What happens to a client's deductible accumulation when they switch plans due to a carrier exit?

Deductible and out-of-pocket accumulation does not transfer between carriers. Each plan year and each insurer tracks its own accumulator. A client who has met 60 percent of their deductible with the exiting carrier starts at zero with the new carrier. This is clinically significant for clients managing ongoing treatment, and brokers should raise it explicitly during re-enrollment conversations.

What if the client's doctors are not in-network at any available plan in the area?

Carrier exits occasionally leave enrollees in areas with limited network alternatives. In that scenario, the broker should document the search, inform the client of the available options, and recommend the client contact the exiting carrier to request continuity of care provisions during the transition. Some states mandate a continuity of care period of 30 to 90 days after carrier exit. The broker's obligation is to present available options accurately, not to guarantee a specific provider relationship.

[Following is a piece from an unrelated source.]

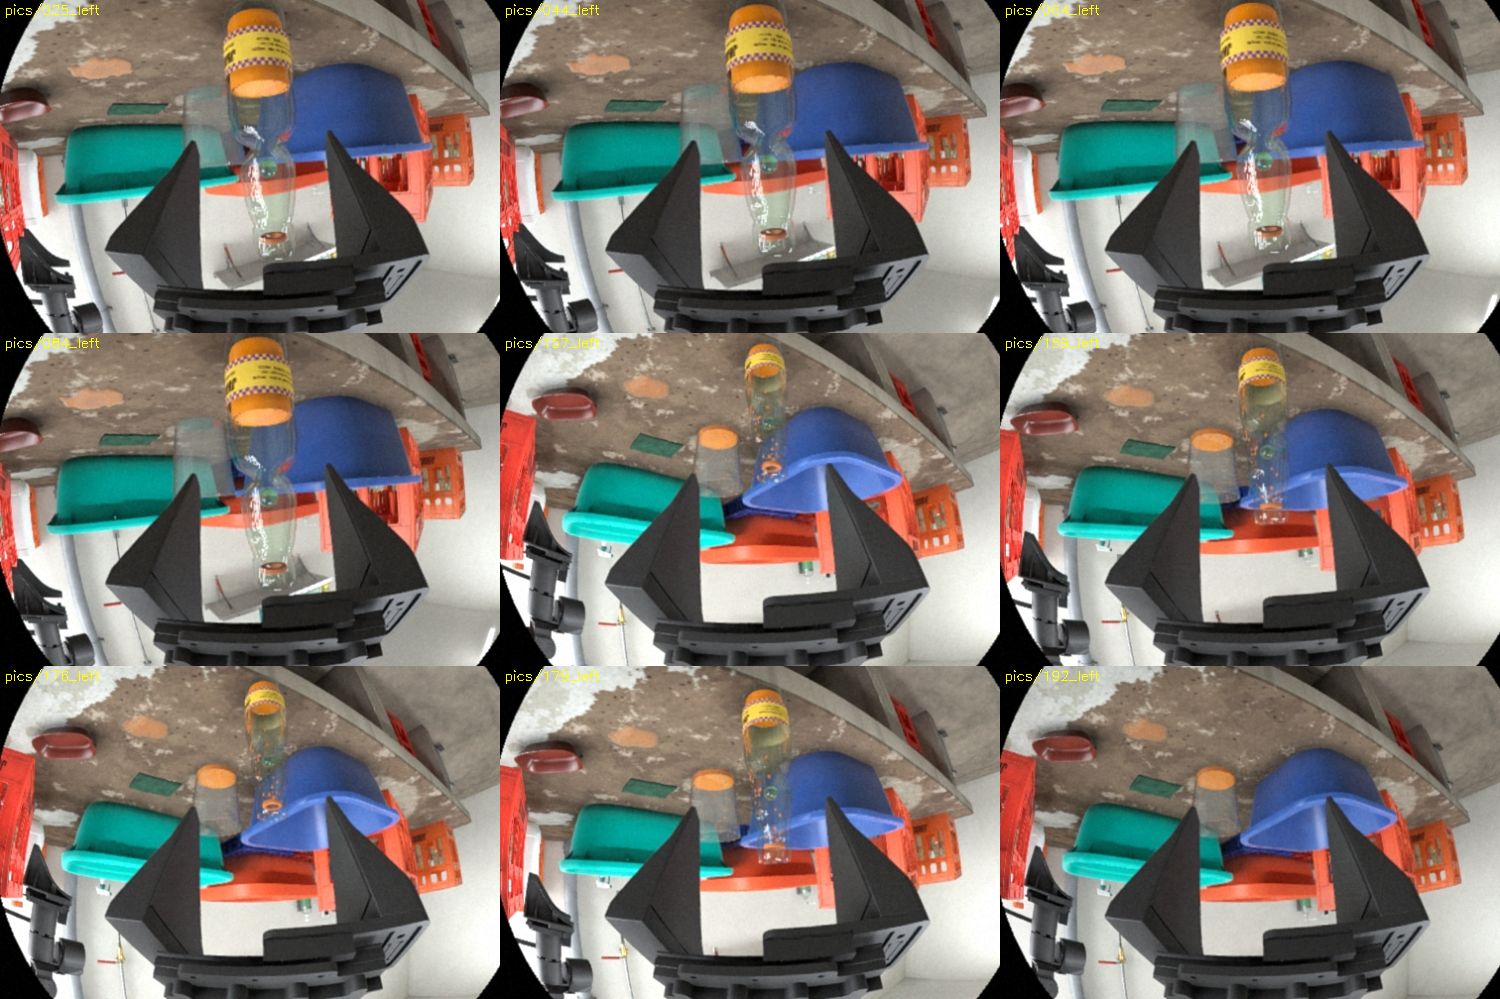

Is there a penalty for a broker who fails to re-enroll an AOR client after a carrier exit?

There is no federal regulatory penalty specific to brokers who do not re-enroll affected clients. The risk is reputational and economic: an uninsured client who incurs claims during the coverage gap may hold the broker responsible. Errors and omissions carriers treat undocumented re-enrollment outreach as a material gap in professional practice. Best practice is to send written outreach (email or letter) to every affected AOR client within 48 hours of receiving a carrier exit notice, and to document that outreach.